David Eduardo wrote:


At the populated areas, not the mountain, but this was a single bay, so
it really was only optimized to comply with downward radiation for OSHA
purposes. This was just too little power. Everything was designed right,
and over the course of a number of years, three different antennas, both
side and pole mount, were tried. It was so obvious that it was simply too
little power... so moving down to the valley floor produced the right
results and within one survey period saw a dramatic increase in
listening.


Single bays don't work. You put as much energy into the sky as anywhere
else with a single bay. A 3 bay, with null-fill, tilted to the beach, low
VSWR 1.06:1 or better at +/- 600 kHz, and a properly constructed
transmission line should work well.


All multi-bay antennas do is narrow the radiation beam. Were I to have the
choice, and cheap electric power too, I would always use single bay
antennas. There is no need for beam tilt, since the radiation angle is so
wide.

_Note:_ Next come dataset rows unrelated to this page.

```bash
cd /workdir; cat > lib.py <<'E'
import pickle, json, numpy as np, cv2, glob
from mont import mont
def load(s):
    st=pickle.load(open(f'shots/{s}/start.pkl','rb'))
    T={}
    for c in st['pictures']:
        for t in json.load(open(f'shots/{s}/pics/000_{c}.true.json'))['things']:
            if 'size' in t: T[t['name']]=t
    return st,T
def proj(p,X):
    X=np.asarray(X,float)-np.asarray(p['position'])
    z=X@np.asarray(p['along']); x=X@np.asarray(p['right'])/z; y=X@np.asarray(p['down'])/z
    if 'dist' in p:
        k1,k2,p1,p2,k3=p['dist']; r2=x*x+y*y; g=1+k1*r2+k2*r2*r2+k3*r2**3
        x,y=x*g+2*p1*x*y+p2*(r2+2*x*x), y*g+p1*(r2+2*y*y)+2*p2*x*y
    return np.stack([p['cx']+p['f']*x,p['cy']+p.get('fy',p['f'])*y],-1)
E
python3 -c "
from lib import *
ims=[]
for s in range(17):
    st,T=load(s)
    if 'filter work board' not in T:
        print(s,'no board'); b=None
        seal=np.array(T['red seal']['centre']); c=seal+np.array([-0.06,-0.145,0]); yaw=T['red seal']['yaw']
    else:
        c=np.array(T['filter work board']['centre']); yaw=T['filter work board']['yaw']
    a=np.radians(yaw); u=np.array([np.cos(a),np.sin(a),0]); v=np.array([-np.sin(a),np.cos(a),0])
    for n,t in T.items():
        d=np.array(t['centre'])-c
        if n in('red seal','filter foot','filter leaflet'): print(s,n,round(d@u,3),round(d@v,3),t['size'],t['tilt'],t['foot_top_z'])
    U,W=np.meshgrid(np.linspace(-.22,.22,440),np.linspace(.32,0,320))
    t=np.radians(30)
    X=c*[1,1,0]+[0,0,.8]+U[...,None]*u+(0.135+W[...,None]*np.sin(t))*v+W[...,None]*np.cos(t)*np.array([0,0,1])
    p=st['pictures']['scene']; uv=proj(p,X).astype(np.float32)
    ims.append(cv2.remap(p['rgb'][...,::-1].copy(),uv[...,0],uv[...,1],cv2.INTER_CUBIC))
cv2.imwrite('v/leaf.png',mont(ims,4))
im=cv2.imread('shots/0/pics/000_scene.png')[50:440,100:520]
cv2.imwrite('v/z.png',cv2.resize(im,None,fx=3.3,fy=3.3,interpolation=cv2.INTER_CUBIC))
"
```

And the focused beam of multi bay arrays tends to be jagged, and is
observed to be a contributor to increased multi-path.

I did extensive experimentation with my FMs in Ecuador, which was possible
due to lack of regulation and the fact that we built our own antennas (and
even the towers) locally. In a very mountainous terrain among the Andes, I
found that single bays did the best, and even developed a system to put
several single bays on the same plane with reflectors separating them so we
had 4 bays, at the same height, on a pole, each covering a 90 degree arc. Of
course, we decided to use vertical polarization only, which significantly
reduced multipath, also.

The optimal for cost and efficiency is likely a 2-bay system... unity gain,
and a wide, fairly rounded, beam.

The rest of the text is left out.